Quasielastic (p, n) reactions described by a microscopic optical model based on the Gogny force

In this work, we want to study quasielastic (p, n) exchange reactions using a semi-microscopic optical model derived from a previous work, Lopez Morana and Vinas (2021 J. Phys. G48 035104) based on a nuclear matter approach where the real and imaginary parts are given by the first and second order terms, respectively, of the mass operator obtained by a Brueckner-Hartree-Fock calculation using a G-matrix built up with an effective Gogny interaction. The study of these quasielastic reactions is performed within a Distorted Wave Born Approximation to evaluate the wave functions in the entrance and exit channels, which in turn are used to compute the transition matrix elements.
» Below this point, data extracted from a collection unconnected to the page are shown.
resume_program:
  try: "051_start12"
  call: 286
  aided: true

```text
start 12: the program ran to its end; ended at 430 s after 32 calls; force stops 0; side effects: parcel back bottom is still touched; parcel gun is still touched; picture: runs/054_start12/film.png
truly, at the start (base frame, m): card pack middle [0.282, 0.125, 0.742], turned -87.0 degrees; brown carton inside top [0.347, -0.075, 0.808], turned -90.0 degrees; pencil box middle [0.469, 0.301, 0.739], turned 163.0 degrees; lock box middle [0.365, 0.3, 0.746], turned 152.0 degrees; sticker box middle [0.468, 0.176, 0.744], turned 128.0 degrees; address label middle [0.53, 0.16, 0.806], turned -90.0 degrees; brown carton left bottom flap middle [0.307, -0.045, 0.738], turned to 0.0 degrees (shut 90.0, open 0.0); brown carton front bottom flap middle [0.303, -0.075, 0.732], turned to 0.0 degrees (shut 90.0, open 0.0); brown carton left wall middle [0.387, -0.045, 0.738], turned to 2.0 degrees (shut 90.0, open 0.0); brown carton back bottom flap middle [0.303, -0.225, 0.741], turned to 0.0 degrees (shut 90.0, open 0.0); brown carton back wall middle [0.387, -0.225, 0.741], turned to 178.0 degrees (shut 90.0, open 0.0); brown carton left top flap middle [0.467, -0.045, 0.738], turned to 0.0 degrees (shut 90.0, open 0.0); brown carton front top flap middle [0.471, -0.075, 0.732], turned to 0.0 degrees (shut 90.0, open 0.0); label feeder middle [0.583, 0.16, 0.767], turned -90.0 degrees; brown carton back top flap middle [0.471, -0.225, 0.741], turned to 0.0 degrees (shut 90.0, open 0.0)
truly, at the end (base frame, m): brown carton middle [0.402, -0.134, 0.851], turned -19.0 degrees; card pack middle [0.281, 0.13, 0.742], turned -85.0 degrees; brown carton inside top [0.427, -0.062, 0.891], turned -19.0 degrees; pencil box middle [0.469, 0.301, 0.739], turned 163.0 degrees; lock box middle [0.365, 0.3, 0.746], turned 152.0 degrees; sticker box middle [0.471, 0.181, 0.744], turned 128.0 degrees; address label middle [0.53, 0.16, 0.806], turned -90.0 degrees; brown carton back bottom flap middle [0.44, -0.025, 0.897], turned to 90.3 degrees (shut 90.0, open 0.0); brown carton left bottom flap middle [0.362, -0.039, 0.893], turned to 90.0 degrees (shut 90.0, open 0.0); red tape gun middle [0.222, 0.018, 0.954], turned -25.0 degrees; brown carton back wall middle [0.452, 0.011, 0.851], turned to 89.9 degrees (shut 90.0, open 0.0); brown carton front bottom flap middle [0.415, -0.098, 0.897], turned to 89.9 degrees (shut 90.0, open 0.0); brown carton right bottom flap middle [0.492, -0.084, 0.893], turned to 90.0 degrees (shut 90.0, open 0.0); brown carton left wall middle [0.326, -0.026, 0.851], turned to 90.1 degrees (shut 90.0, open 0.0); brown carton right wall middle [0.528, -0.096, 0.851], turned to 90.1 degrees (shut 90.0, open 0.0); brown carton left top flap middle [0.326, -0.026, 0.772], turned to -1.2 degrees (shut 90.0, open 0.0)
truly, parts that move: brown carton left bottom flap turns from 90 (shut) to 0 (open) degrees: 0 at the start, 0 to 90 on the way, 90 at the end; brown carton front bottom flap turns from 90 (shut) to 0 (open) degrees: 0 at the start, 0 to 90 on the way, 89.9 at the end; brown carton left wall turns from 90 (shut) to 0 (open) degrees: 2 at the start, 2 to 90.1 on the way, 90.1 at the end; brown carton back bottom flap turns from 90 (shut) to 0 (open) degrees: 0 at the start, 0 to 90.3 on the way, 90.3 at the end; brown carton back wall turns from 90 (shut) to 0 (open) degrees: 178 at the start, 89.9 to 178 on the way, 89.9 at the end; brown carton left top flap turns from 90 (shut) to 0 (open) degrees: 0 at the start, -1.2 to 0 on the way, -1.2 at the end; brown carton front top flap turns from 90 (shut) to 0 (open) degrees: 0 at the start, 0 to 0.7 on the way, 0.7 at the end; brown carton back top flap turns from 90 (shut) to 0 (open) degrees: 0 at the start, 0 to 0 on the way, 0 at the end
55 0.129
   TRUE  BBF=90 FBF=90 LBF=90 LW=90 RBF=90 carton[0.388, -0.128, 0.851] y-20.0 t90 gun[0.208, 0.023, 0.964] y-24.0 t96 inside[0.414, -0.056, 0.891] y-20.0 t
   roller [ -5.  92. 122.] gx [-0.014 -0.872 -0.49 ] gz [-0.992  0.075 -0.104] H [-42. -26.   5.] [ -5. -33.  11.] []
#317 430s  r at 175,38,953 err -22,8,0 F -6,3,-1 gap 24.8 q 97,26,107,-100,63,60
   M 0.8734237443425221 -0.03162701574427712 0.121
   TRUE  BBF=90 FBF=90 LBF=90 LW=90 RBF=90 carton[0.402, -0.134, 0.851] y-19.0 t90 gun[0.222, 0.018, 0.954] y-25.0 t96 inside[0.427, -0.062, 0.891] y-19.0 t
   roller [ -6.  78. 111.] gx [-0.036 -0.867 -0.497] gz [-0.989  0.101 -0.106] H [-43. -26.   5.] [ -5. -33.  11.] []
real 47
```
This model, which is free of adjustable parameters, provides a reasonably good agreement with the considered experimental data, namely differential cross sections, analyzing powers and total cross sections, of different reactions spanned along the periodic table at several energies.

Automated summary

In this study, a semi-microscopic optical model is used to investigate quasielastic (p, n) exchange reactions. The model is derived from a previous work based on a nuclear matter approach and utilizes a G-matrix built with an effective Gogny interaction. The Distorted Wave Born Approximation is employed to evaluate wave functions and compute transition matrix elements. The model shows good agreement with experimental data for various reactions across the periodic table at different energies.